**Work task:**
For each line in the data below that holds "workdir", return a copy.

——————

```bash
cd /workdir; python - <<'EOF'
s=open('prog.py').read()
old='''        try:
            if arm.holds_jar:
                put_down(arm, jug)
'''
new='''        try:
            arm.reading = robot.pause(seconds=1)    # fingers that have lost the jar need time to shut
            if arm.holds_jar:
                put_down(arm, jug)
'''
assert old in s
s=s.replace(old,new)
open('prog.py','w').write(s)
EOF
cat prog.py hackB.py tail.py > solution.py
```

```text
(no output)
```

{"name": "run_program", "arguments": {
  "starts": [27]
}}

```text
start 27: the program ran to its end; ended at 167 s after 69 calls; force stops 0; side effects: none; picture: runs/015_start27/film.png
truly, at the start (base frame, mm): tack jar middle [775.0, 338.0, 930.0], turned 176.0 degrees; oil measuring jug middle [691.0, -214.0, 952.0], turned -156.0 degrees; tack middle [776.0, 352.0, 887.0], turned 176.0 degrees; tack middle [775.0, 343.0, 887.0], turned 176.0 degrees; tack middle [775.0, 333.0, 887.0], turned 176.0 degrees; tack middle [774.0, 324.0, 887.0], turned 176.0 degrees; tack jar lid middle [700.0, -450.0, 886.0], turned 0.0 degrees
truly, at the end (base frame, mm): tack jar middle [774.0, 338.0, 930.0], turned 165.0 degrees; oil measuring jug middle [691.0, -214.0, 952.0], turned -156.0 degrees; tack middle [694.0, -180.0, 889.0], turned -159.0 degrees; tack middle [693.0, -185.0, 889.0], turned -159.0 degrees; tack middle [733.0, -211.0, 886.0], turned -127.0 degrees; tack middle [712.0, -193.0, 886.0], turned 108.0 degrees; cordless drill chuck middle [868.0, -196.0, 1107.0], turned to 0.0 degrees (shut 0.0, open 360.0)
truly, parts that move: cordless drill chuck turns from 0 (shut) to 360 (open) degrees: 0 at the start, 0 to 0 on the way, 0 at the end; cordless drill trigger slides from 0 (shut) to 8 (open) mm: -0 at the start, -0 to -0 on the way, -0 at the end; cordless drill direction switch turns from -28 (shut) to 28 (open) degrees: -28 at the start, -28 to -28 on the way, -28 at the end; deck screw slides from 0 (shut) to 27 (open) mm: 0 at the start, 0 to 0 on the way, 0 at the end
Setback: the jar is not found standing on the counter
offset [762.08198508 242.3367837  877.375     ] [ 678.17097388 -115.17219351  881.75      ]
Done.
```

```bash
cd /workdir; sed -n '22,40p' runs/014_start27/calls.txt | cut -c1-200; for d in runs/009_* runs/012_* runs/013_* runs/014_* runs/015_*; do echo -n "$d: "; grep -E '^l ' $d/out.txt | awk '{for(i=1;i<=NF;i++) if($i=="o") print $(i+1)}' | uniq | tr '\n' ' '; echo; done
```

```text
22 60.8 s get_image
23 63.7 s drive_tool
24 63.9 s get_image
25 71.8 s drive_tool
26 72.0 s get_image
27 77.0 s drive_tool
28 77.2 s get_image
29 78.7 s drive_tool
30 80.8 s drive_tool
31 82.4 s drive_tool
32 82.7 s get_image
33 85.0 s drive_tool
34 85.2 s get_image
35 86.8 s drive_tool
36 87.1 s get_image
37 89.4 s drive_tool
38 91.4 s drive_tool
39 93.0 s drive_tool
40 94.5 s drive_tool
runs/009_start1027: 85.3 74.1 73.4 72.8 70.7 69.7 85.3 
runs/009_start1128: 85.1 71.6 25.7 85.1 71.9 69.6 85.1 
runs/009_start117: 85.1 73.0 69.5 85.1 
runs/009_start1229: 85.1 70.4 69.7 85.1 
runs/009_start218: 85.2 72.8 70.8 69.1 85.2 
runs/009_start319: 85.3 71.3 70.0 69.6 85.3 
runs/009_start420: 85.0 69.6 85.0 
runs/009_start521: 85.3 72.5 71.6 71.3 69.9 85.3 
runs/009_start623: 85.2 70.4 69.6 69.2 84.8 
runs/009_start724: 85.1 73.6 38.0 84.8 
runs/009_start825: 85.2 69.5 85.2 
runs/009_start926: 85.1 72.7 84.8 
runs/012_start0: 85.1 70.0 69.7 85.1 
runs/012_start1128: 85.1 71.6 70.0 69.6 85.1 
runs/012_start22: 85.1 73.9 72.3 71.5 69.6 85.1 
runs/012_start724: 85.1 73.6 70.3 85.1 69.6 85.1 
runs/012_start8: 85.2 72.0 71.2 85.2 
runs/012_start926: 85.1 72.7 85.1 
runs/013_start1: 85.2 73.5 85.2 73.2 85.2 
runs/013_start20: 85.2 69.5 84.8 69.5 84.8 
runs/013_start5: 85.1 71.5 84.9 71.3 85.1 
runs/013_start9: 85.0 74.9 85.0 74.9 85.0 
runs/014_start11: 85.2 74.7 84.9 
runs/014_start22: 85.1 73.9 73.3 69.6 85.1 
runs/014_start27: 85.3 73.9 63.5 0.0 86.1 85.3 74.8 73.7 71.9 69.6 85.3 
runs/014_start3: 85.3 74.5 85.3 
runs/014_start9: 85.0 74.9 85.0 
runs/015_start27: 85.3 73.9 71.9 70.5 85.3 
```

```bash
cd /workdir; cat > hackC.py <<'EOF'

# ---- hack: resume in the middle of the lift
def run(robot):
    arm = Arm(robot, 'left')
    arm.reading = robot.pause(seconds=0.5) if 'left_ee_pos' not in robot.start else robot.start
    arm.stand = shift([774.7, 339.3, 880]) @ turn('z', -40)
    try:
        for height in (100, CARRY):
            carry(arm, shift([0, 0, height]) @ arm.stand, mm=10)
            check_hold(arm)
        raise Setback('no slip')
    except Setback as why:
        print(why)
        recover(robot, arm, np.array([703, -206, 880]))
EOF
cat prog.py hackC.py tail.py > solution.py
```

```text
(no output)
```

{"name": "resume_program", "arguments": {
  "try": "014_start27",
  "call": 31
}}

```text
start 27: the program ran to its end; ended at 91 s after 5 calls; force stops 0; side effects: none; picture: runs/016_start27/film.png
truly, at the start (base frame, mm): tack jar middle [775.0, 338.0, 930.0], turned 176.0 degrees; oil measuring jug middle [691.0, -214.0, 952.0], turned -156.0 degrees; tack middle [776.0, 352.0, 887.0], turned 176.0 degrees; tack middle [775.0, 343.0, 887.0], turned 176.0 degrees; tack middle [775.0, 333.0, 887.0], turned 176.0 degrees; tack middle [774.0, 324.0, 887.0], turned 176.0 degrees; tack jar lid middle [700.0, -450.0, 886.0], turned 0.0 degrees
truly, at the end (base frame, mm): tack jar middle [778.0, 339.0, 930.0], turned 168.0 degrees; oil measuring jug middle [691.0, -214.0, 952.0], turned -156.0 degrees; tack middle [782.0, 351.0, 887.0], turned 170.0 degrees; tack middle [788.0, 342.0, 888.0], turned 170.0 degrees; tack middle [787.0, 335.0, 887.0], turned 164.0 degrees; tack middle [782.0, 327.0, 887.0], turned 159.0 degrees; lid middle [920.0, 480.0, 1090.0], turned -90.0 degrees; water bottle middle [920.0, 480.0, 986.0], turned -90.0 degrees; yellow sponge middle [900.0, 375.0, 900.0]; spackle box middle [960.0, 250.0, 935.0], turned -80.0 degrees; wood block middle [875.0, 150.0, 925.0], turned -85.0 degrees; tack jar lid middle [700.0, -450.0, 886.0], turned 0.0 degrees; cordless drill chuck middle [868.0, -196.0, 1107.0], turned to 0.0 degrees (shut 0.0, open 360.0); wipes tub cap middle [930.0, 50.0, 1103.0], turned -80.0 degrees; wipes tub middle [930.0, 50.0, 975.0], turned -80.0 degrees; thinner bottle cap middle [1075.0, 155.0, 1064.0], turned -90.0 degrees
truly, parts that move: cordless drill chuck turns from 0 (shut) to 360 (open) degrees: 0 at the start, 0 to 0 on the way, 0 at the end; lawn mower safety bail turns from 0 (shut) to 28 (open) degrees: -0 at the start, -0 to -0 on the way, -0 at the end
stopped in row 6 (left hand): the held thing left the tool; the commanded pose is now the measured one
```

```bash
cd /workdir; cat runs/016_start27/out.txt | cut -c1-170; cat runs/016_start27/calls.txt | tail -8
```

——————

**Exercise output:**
cd /workdir; python - <<'EOF'
cd /workdir; sed -n '22,40p' runs/014_start27/calls.txt | cut -c1-200; for d in runs/009_* runs/012_* runs/013_* runs/014_* runs/015_*; do echo -n "$d: "; grep -E '^l ' $d/out.txt | awk '{for(i=1;i<=NF;i++) if($i=="o") print $(i+1)}' | uniq | tr '\n' ' '; echo; done
cd /workdir; cat > hackC.py <<'EOF'
cd /workdir; cat runs/016_start27/out.txt | cut -c1-170; cat runs/016_start27/calls.txt | tail -8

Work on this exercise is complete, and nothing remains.